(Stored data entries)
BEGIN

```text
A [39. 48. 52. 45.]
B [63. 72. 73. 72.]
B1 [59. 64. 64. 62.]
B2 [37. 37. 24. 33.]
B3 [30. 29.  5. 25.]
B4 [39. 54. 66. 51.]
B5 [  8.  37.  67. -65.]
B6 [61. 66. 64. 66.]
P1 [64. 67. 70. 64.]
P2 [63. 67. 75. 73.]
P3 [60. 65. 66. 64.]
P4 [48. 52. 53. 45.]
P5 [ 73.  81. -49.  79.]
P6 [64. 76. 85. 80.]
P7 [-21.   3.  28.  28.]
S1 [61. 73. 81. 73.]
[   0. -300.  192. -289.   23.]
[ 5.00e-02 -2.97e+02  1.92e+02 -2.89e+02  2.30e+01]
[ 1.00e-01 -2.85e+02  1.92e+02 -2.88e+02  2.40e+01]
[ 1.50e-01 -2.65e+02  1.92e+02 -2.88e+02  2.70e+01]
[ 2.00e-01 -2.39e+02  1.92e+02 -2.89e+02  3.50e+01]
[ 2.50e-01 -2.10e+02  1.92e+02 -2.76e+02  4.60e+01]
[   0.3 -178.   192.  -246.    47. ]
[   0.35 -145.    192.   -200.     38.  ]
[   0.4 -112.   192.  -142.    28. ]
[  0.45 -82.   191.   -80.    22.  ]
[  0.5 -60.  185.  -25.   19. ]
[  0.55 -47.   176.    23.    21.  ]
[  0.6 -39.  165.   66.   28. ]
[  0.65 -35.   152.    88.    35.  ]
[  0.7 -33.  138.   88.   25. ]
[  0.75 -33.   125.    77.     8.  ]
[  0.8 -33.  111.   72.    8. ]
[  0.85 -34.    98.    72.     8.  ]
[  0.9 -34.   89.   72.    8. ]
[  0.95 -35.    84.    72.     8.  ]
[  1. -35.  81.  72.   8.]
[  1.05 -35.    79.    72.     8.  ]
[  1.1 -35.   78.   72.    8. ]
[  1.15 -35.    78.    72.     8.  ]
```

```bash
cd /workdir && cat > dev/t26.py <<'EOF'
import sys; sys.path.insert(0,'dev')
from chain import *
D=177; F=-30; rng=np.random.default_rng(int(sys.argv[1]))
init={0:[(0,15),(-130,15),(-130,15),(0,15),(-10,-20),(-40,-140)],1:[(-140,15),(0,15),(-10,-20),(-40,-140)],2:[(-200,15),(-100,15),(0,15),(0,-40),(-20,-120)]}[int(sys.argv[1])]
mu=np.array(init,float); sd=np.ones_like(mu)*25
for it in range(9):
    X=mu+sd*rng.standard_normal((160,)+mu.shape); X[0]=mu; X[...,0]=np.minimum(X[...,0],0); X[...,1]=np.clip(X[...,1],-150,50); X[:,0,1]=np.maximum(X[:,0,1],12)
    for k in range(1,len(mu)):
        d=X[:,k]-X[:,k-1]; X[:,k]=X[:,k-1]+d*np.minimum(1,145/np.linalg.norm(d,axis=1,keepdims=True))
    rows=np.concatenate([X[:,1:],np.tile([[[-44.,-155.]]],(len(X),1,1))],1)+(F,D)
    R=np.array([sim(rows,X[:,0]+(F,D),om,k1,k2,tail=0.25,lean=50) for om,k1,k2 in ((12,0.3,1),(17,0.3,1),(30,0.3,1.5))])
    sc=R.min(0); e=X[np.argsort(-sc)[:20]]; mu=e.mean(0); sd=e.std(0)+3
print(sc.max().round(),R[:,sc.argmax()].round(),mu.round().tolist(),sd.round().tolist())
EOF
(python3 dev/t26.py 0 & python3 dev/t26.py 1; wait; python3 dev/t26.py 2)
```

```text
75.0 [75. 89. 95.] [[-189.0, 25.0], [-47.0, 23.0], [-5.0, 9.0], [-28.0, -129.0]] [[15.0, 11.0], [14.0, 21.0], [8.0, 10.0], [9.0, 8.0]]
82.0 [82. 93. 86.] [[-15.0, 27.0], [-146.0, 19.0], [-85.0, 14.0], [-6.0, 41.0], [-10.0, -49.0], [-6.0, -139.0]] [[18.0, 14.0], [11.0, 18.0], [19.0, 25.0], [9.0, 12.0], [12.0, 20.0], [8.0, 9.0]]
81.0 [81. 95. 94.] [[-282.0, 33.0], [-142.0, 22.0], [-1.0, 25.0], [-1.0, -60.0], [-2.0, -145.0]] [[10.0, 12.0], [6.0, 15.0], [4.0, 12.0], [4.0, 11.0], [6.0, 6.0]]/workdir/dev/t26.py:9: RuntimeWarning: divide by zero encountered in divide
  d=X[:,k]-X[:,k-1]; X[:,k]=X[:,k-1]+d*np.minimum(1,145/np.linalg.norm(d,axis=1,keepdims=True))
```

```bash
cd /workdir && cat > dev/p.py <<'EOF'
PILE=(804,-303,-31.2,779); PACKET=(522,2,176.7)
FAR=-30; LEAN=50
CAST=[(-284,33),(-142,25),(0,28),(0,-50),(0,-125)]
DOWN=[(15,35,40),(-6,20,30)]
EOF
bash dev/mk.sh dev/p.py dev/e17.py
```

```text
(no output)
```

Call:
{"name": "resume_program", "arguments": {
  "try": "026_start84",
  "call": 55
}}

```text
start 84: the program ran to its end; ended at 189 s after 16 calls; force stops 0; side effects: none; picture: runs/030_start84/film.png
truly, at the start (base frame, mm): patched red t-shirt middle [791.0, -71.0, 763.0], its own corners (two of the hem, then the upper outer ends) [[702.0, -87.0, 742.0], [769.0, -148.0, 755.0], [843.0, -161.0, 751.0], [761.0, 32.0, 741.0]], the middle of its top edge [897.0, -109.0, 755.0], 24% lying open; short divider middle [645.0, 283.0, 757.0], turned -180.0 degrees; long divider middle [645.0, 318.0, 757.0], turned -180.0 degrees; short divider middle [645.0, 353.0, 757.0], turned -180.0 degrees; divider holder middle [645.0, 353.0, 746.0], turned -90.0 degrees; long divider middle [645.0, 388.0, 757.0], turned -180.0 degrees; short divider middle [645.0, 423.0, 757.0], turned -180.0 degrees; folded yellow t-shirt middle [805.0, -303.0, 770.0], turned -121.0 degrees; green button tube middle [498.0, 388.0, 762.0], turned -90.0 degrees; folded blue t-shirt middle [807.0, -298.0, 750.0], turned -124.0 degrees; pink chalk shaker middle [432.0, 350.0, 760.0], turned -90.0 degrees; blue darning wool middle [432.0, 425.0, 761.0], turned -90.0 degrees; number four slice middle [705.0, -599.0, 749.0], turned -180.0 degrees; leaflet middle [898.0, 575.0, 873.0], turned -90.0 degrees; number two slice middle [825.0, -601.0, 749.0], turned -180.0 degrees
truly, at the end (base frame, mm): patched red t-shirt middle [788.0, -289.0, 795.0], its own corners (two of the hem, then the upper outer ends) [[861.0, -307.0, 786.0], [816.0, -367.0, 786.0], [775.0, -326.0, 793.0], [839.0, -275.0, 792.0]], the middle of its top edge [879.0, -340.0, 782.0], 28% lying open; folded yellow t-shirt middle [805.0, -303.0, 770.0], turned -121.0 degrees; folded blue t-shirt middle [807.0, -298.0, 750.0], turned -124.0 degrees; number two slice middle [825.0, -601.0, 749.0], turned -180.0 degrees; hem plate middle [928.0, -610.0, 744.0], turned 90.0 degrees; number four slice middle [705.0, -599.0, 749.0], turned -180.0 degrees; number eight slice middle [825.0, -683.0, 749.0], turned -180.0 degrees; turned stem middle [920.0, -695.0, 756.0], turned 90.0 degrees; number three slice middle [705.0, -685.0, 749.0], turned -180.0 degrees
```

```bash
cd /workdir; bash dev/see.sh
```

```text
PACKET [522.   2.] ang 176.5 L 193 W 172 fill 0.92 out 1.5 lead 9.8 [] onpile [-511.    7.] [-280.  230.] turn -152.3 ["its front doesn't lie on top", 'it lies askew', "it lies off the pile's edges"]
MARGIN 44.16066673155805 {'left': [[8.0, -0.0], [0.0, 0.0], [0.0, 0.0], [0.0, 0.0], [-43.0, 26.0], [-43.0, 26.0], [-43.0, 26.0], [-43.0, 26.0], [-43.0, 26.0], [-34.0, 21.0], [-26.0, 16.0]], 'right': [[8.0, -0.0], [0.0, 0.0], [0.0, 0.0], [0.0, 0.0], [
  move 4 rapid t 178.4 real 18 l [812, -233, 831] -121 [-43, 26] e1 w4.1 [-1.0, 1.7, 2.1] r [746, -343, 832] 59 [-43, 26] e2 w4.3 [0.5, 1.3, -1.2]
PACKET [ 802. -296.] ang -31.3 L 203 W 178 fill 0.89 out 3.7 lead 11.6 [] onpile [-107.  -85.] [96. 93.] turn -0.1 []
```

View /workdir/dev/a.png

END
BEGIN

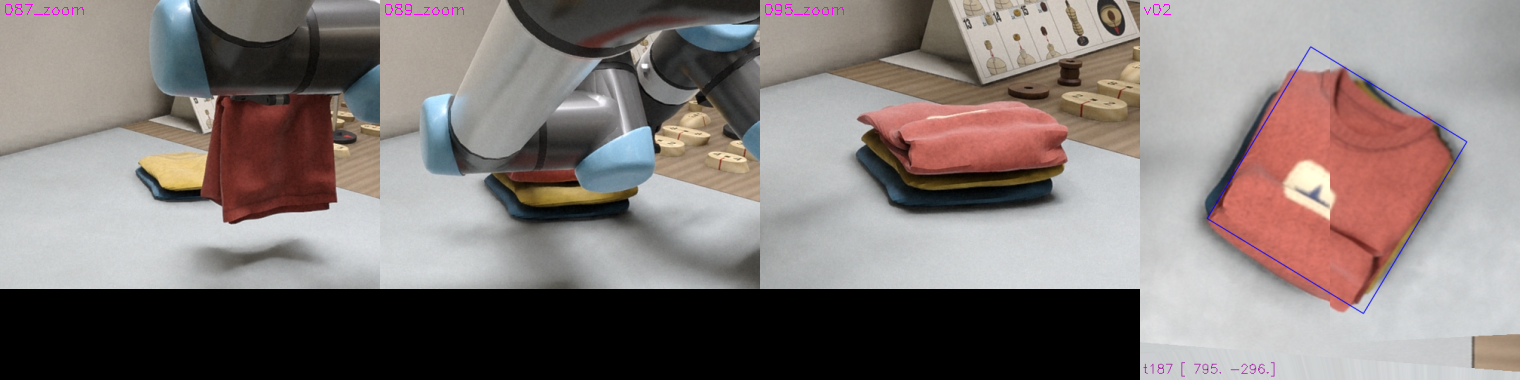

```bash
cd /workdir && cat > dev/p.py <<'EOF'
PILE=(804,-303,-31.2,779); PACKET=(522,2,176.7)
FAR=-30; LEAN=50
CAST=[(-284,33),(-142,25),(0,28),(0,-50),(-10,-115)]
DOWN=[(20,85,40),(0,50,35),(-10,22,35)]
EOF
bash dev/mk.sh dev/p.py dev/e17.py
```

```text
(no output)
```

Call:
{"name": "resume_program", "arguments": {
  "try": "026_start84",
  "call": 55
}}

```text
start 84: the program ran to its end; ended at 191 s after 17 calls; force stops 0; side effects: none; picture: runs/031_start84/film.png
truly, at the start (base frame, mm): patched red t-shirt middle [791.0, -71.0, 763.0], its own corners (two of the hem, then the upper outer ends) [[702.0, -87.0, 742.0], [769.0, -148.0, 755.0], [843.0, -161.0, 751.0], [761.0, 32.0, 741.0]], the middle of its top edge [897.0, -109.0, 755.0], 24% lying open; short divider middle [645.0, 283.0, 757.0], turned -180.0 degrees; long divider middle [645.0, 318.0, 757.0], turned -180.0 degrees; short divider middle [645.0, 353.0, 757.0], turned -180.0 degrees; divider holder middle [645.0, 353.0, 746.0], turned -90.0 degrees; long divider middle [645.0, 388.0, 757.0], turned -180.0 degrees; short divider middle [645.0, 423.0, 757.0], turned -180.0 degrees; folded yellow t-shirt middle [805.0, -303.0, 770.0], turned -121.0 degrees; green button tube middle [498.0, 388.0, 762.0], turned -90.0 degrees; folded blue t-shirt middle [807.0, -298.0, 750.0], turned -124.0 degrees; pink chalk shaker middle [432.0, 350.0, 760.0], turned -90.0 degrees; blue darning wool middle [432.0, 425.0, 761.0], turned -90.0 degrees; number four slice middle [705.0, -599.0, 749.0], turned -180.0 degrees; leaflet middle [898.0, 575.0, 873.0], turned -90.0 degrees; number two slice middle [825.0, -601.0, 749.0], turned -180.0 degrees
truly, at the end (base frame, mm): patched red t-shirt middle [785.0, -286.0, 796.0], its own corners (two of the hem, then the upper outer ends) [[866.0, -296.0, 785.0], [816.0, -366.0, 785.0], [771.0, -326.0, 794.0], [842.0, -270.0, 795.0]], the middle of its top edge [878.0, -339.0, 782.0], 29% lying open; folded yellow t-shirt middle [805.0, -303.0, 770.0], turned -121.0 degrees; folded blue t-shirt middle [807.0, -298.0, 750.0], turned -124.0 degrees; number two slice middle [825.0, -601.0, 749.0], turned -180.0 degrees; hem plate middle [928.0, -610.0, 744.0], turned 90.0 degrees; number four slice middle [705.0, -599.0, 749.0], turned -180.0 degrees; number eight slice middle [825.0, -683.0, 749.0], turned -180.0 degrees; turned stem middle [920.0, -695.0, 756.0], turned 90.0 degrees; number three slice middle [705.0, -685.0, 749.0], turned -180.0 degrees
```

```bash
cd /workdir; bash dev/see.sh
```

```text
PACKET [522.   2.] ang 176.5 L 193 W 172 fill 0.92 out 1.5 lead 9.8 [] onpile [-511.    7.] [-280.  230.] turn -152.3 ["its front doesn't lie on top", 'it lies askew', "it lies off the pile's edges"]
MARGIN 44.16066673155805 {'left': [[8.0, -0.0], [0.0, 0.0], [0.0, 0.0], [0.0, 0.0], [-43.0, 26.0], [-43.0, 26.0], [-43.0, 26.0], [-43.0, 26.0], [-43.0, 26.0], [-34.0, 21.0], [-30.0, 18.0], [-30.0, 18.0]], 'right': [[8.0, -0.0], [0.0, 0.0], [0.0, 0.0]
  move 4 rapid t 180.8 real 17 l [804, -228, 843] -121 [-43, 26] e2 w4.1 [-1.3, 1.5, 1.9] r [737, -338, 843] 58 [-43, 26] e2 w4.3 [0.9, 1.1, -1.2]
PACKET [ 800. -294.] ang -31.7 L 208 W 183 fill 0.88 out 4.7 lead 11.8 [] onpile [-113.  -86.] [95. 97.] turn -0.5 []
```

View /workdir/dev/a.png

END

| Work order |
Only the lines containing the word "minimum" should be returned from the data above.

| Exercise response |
    X=mu+sd*rng.standard_normal((160,)+mu.shape); X[0]=mu; X[...,0]=np.minimum(X[...,0],0); X[...,1]=np.clip(X[...,1],-150,50); X[:,0,1]=np.maximum(X[:,0,1],12)
        d=X[:,k]-X[:,k-1]; X[:,k]=X[:,k-1]+d*np.minimum(1,145/np.linalg.norm(d,axis=1,keepdims=True))
  d=X[:,k]-X[:,k-1]; X[:,k]=X[:,k-1]+d*np.minimum(1,145/np.linalg.norm(d,axis=1,keepdims=True))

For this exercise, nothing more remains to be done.